Entwicklungspolitik IfW: Jeder vierte Euro Entwicklungshilfe bleibt hier

27.08.2019 · Kiel.

Mehr als 25 Prozent der geleisteten Entwicklungshilfe werden nach Untersuchungen des Kieler Instituts für Weltwirtschaft (IfW) nicht in den Entwicklungsländern eingesetzt. Die Erhöhung der Entwicklungshilfe in den vergangenen Jahren sei zudem vor allem auf höhere Ausgaben für Flüchtlinge in den Geberländern selbst zurückzuführen, heißt es in der neuen Studie des "Medam"-Projekts (Mercator Dialogue on Asylum and Migration), die am Montag in Kiel veröffentlicht wurde. Diese Ergebnisse stünden im Widerspruch zu Aussagen der Politik, die höhere Entwicklungshilfe solle die irreguläre Migration nach Europa eindämmen.

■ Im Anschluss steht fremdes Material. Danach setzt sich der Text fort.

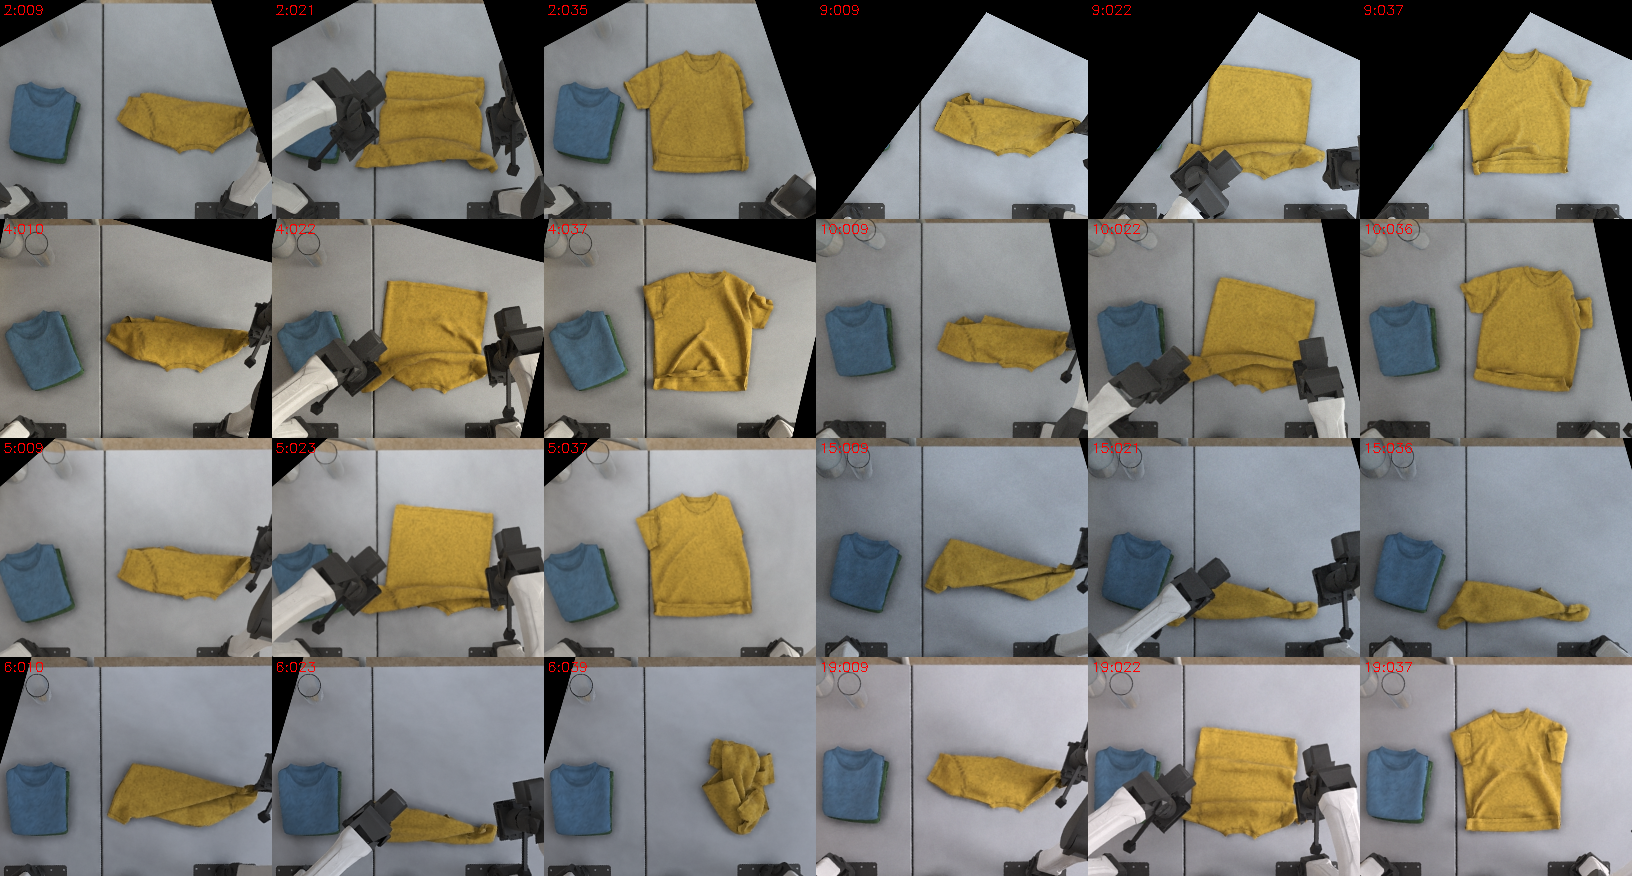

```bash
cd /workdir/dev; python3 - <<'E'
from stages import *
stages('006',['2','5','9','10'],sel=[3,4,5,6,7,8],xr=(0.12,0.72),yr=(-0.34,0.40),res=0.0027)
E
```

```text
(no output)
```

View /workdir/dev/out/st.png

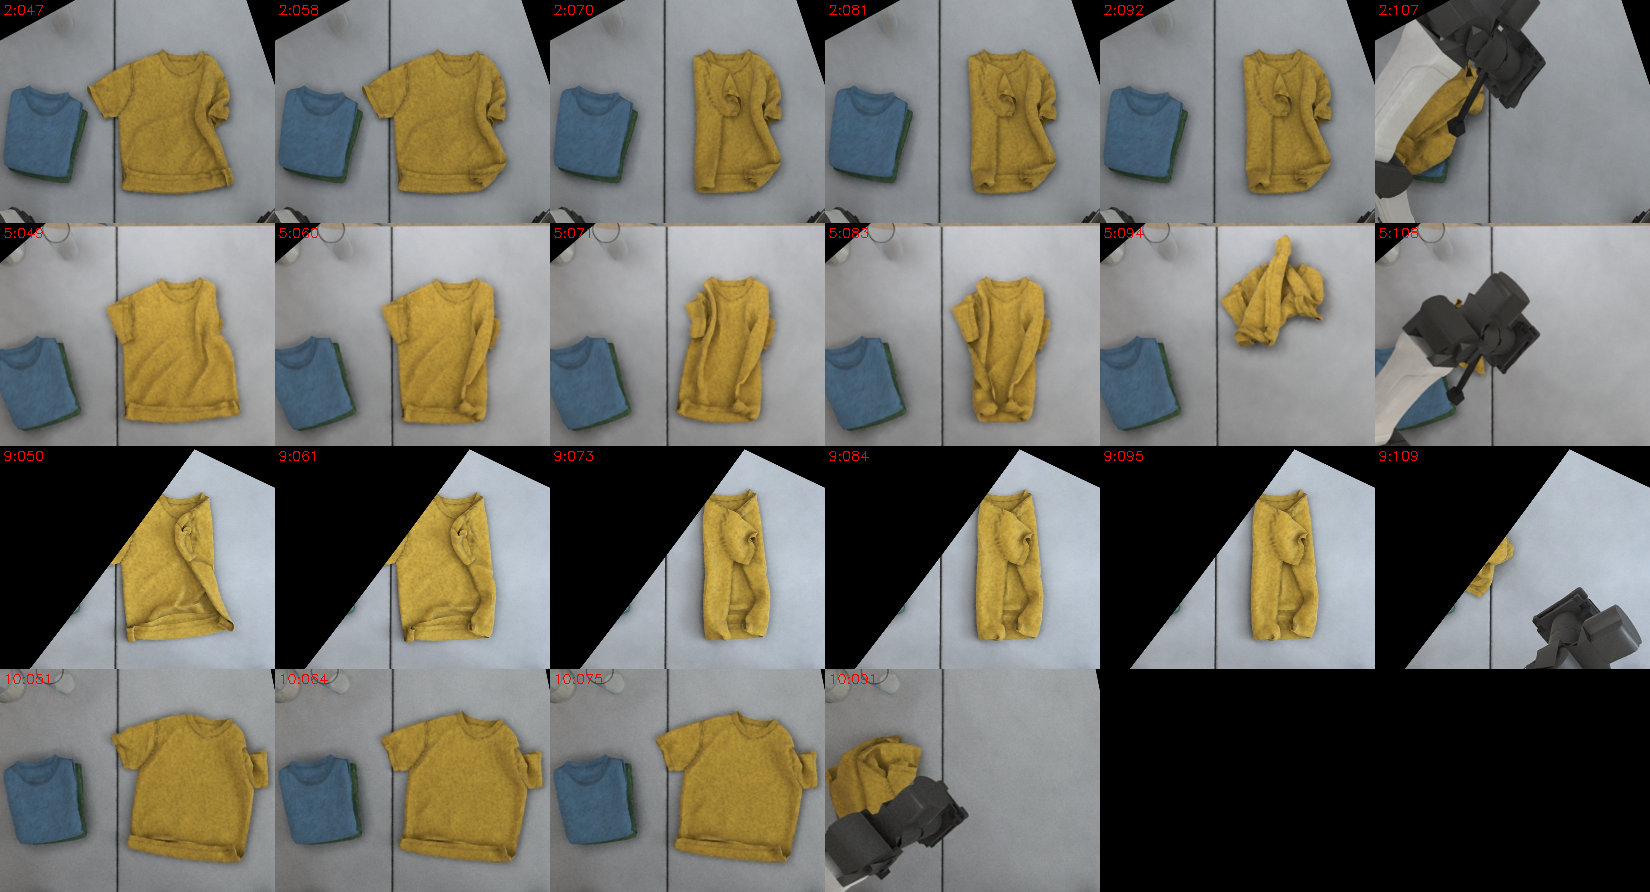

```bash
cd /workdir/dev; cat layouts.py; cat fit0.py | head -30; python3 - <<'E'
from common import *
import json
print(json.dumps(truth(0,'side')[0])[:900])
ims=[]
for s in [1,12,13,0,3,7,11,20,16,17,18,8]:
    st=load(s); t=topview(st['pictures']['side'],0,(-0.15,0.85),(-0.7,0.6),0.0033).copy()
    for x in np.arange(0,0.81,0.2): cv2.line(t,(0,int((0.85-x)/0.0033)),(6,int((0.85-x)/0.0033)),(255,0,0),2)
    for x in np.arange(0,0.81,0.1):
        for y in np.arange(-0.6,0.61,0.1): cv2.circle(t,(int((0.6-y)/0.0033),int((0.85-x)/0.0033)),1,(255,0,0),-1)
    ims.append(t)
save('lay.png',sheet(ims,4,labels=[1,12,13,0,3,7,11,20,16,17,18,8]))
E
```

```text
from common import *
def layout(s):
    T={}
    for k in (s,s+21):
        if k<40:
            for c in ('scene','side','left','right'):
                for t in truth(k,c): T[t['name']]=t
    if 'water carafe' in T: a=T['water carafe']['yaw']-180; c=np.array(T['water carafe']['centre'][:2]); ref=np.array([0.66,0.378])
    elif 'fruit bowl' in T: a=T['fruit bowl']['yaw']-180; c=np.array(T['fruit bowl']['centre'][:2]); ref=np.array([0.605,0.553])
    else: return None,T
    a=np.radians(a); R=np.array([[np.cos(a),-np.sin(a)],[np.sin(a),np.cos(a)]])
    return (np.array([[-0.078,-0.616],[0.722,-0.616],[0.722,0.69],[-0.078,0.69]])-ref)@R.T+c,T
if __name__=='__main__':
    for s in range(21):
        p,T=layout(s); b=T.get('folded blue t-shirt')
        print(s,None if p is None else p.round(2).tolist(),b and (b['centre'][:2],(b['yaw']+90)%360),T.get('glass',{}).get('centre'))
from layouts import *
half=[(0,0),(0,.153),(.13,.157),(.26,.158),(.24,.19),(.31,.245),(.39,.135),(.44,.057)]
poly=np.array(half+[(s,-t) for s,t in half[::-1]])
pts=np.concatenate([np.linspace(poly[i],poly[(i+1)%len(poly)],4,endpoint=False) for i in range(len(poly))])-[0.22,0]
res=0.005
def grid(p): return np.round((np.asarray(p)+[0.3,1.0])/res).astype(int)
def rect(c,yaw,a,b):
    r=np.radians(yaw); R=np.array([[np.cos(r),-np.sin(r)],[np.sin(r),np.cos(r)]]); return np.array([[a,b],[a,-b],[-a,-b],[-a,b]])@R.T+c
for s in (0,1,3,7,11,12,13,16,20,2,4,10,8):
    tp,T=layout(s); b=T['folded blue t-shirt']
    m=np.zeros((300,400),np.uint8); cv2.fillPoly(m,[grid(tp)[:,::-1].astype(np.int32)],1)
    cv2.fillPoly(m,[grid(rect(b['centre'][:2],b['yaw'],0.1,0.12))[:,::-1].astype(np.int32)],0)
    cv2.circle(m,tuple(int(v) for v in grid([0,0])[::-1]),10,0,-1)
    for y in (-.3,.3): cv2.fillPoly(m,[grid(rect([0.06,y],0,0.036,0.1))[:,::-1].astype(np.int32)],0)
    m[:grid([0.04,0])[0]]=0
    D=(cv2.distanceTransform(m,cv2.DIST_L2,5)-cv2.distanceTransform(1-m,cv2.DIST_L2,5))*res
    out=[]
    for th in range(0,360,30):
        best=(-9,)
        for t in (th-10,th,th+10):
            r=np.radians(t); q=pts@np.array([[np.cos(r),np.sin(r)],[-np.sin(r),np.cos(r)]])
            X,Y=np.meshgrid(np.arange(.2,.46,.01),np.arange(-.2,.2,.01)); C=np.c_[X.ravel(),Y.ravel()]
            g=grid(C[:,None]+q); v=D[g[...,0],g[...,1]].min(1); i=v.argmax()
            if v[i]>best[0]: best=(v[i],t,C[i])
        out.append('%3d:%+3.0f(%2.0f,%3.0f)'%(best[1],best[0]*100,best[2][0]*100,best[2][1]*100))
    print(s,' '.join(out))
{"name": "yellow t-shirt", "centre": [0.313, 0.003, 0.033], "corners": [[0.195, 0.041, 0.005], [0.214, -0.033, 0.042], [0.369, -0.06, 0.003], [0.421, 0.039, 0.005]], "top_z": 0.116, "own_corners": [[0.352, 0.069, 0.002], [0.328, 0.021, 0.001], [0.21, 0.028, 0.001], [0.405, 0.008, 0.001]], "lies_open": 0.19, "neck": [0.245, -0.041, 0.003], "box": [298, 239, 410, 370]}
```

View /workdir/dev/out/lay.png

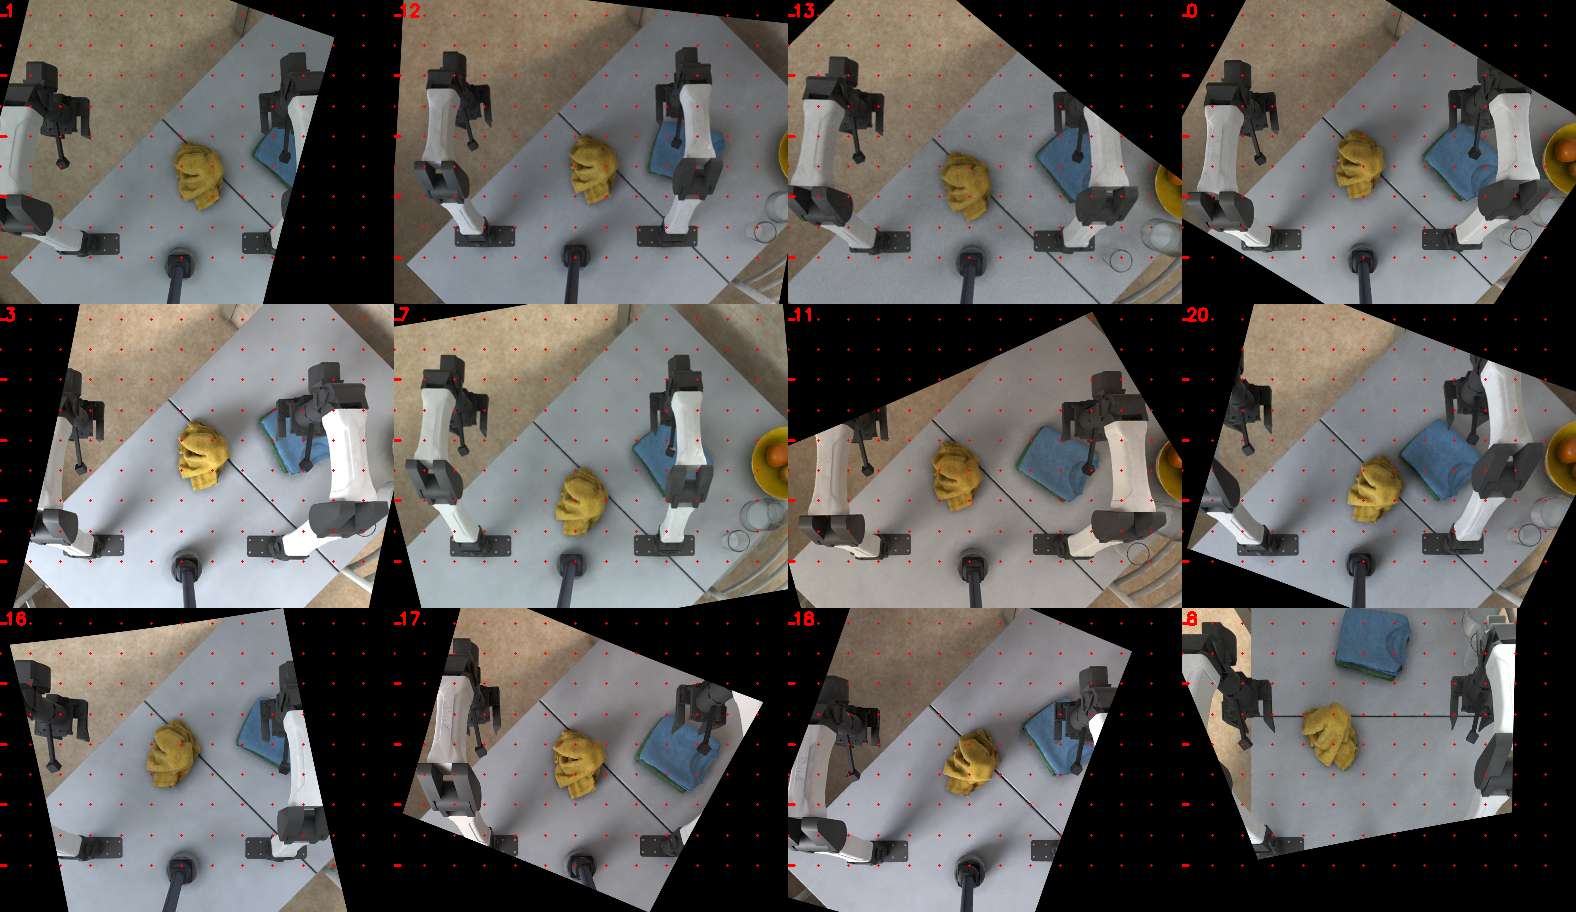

In der öffentlichen Debatte werde nicht immer deutlich, was Entwicklungshilfe eigentlich beinhaltet, kritisierte der IfW-Wirtschaftswissenschaftler Rainer Thiele. "Sie ist nicht immer gleichbedeutend mit direkter Hilfe für die Entwicklungsländer und die Menschen dort." In den seltensten Fällen seien es Geldbeträge, die direkt vom Spender an den Empfänger gehen. Dies erwecke in der Öffentlichkeit den Eindruck, dass den armen Ländern hohe Summen zur Verbesserung der Lebensbedingungen zur Verfügung stehen. "Bei den Bürgern werden Erwartungen geschürt, die diese Art der Entwicklungshilfe überhaupt nicht erfüllen kann."

Genauer untersucht haben Thiele und sein Kollege Mauro Lanati vom Europäischen Hochschulinstitut in Fiesole (bei Florenz) die Kosten für Flüchtlinge in den Geberländern. Die Studie zeige, dass der Anstieg der Entwicklungshilfe seit 2015 vor allem auf Ausgaben für Flüchtlinge in den Geberländern zurückzuführen sei. Solche Ausgaben dienten zwar wichtigen Zwecken wie einer menschenwürdigen Versorgung von Asylsuchenden. Sie seien aber etwas völlig anderes als der Transfer von Ressourcen an Entwicklungsländer, um dort die Lebensbedingungen zu verbessern.

Thiele und Lanati haben im Rahmen des Medam-Projekts die Entwicklungshilfeausgaben der reichen Länder analysiert. Grundlage sind die Daten der Organisation für wirtschaftliche Zusammenarbeit und Entwicklung (OECD) für 29 Geberländer und 125 Empfängerländer.